On Friday, the Trump administration announced a new rule proposing dramatic changes to Title X, a federal program that facilitates reproductive health care access for millions of low-income Americans. The Trump administration's Title X changes effectively imposes a domestic gag rule on abortion, The Washington Post reported, by directing federal funding away from Planned Parenthood and other groups that provide abortions or abortion referrals.
According to Politico, the new rule would redirect tens of millions of federal family planning dollars away from abortion clinics to anti-abortion, faith-based care providers. Republican lawmakers have spent years proposing a complete defunding of Planned Parenthood, and while the Trump administration's new rule wouldn't fully accomplish that, it would require federally funded family planning clinics to implement a “clear physical and financial separation” between federally funded services and abortion care.
In a statement to Bustle on Friday afternoon, ACLU Reproductive Freedom Project Senior Staff Attorney Ruth Harlow describes the Trump administration's latest move as a "malicious" attempt to "prevent Title X patients from receiving full information about their care options."
"Title X is our nation’s gold-standard family planning program that serves low-income patients for free," Harlow says. "Nobody should be denied access to reproductive health care or receive inadequate care because of their lack of income. We won’t sit back while Trump upends the family planning safety net as part of his anti-woman, anti-poor, and anti-health care agenda.”

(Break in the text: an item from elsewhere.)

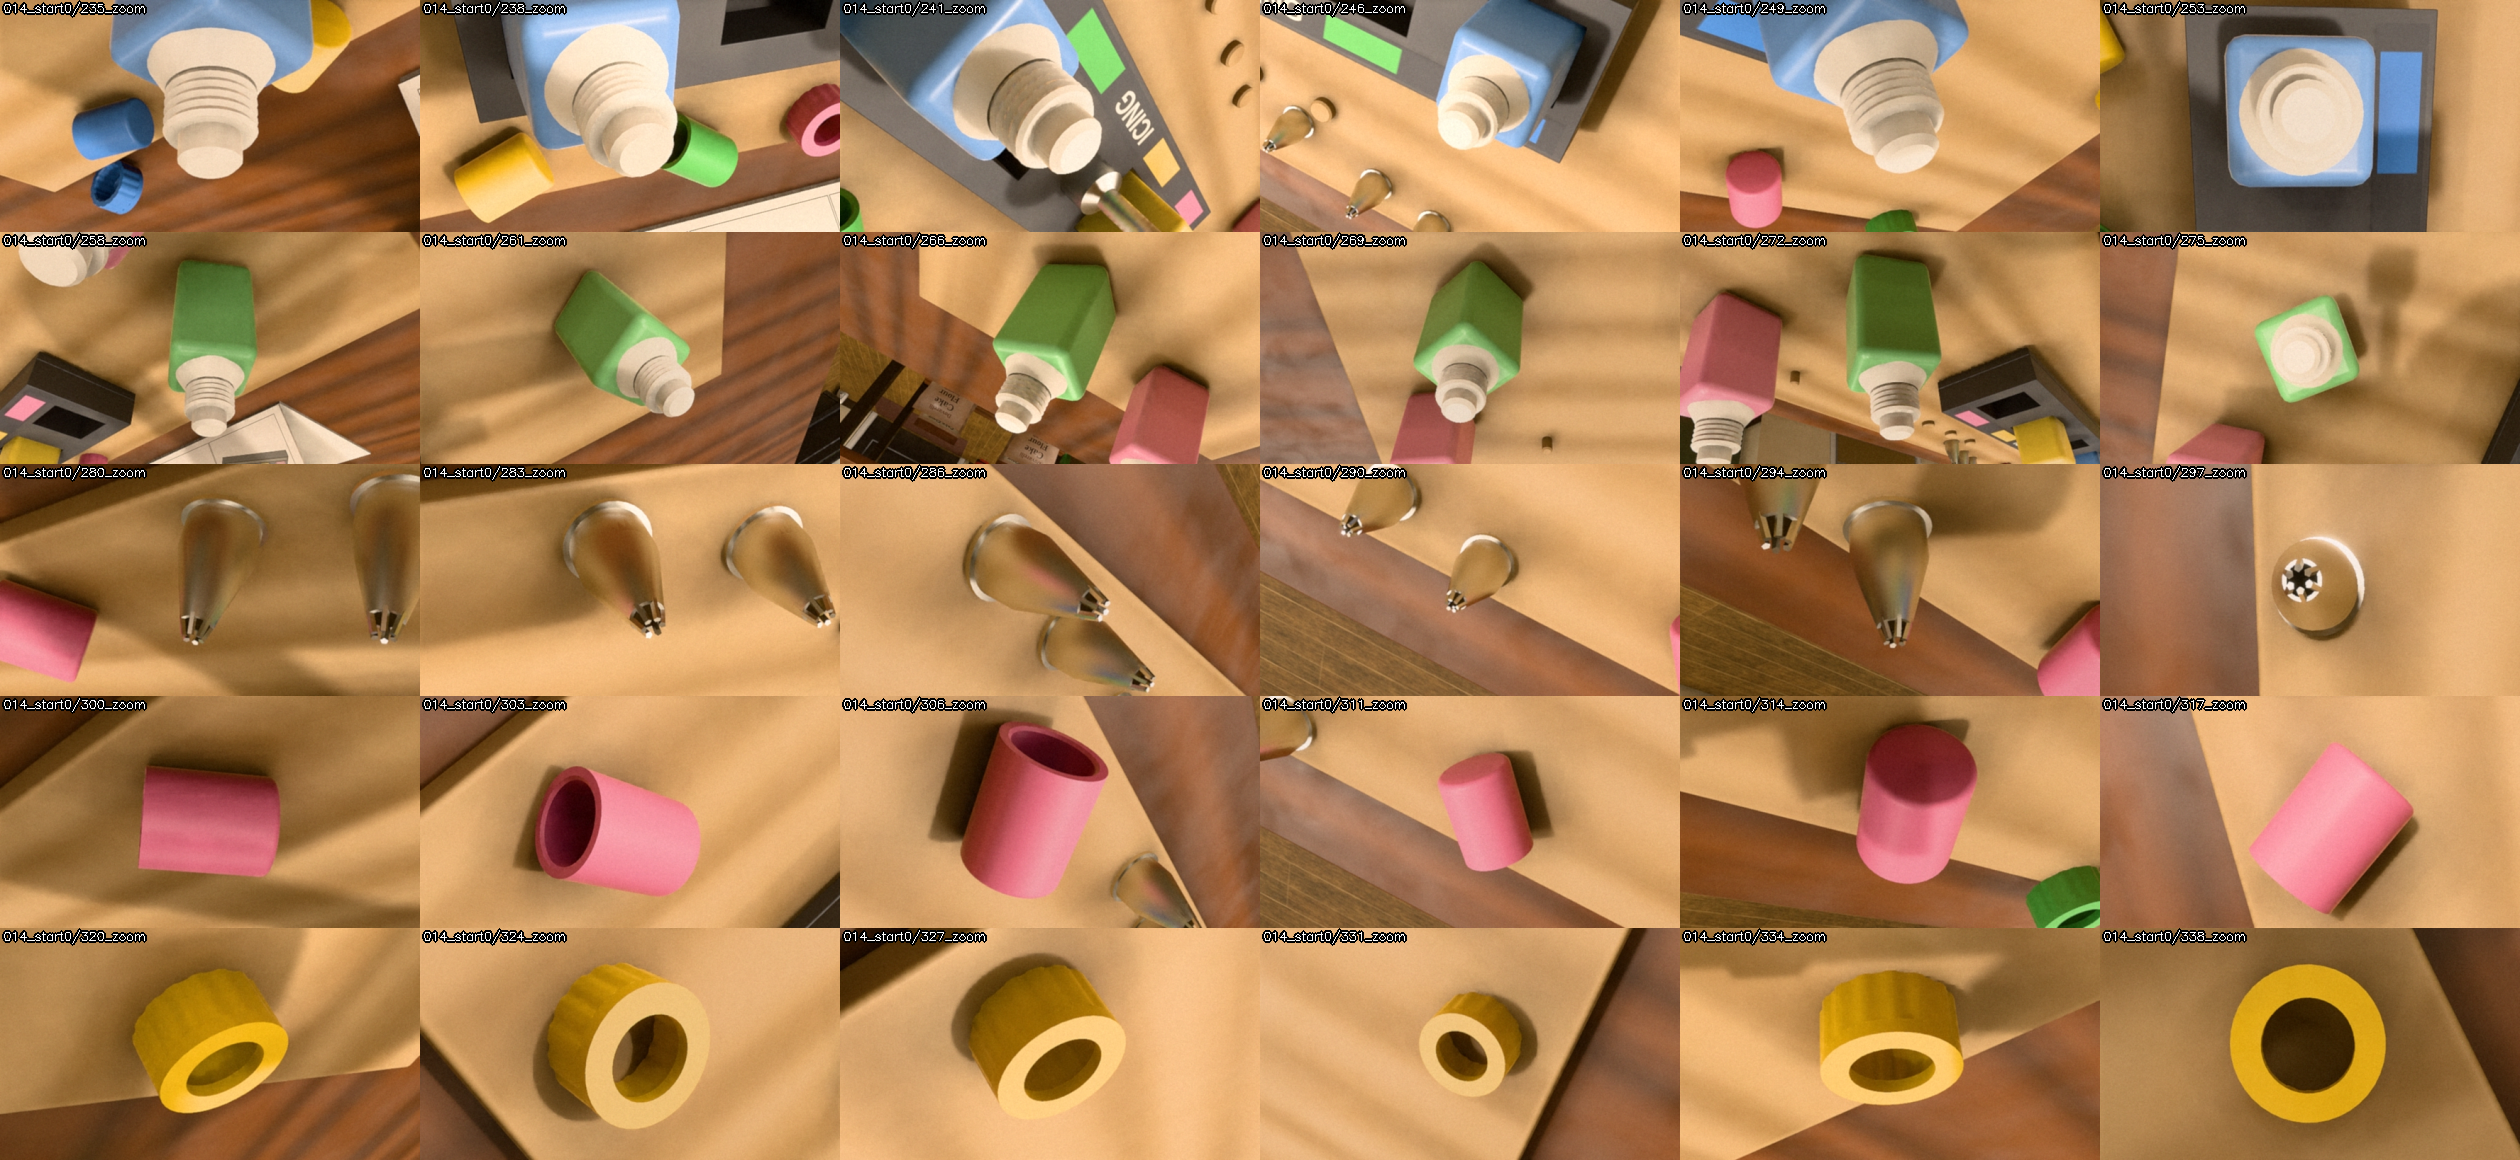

According to Politico, the new rule will go into effect 60 days after being published in the federal register — unless it is put on hold by a court injunction. Under the new rule, health care providers will still be able to talk about abortion, Politico reported, but they will not be able to make abortion referrals to their patients. As a result, critics of the Title X changes have expressed concern that health care providers will not be able to sufficiently advise patients on their reproductive health care options.
The negative impact that this new rule will have on reproductive health care access is two-fold, Harlow tells Bustle. Not only will pregnant patients be treated differently under the Title X changes, Harlow says, but also fewer health care providers will be able to continue offering family planning services:
Women who find themselves pregnant will no longer be guaranteed standard neutral counseling about their options, including about the option of abortion. ... And then, because of the extreme level of regulatory burden and added expense that the new rule imposes, many providers will not be able to comply with those rules, nor will they be satisfied with providing substandard counseling, and so this rule will drive many health care organizations from the Title X program, and in that way it will decrease access for people all around the country.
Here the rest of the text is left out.